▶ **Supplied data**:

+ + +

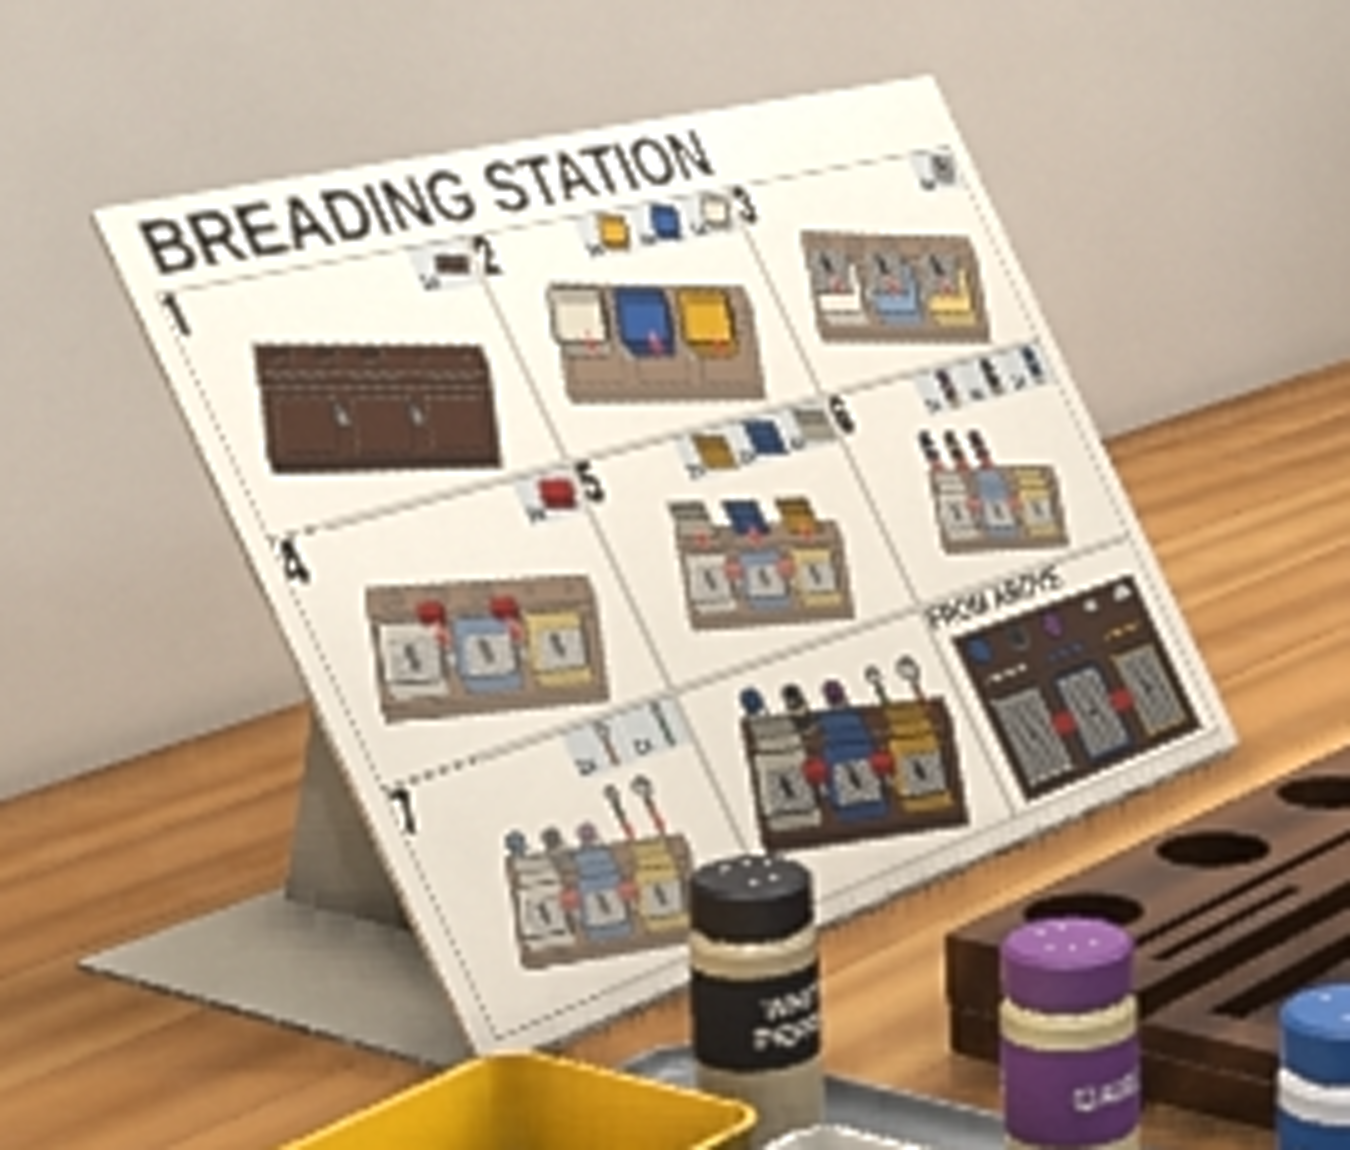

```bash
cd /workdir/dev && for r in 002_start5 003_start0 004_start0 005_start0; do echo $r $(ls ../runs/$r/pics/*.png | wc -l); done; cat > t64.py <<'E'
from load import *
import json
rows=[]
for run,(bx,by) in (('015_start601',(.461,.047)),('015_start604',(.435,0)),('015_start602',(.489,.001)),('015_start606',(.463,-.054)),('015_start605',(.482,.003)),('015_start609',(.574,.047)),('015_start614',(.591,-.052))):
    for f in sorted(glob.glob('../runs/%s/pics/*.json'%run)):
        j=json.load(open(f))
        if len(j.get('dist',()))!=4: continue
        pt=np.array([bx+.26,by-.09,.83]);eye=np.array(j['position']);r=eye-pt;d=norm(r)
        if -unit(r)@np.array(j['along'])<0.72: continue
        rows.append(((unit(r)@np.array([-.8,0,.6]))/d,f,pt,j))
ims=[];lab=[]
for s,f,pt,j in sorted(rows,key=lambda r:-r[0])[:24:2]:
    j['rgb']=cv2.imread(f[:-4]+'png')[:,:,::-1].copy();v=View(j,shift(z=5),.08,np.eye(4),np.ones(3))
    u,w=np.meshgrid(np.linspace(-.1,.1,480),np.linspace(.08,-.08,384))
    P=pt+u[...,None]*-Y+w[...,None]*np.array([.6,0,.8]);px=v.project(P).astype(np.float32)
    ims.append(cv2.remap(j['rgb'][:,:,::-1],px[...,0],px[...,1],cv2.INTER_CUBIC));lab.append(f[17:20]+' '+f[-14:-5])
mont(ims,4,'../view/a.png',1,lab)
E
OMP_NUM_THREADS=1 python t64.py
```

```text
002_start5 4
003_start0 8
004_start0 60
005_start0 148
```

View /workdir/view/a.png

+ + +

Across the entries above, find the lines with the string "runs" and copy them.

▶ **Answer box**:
cd /workdir/dev && for r in 002_start5 003_start0 004_start0 005_start0; do echo $r $(ls ../runs/$r/pics/*.png | wc -l); done; cat > t64.py <<'E'
    for f in sorted(glob.glob('../runs/%s/pics/*.json'%run)):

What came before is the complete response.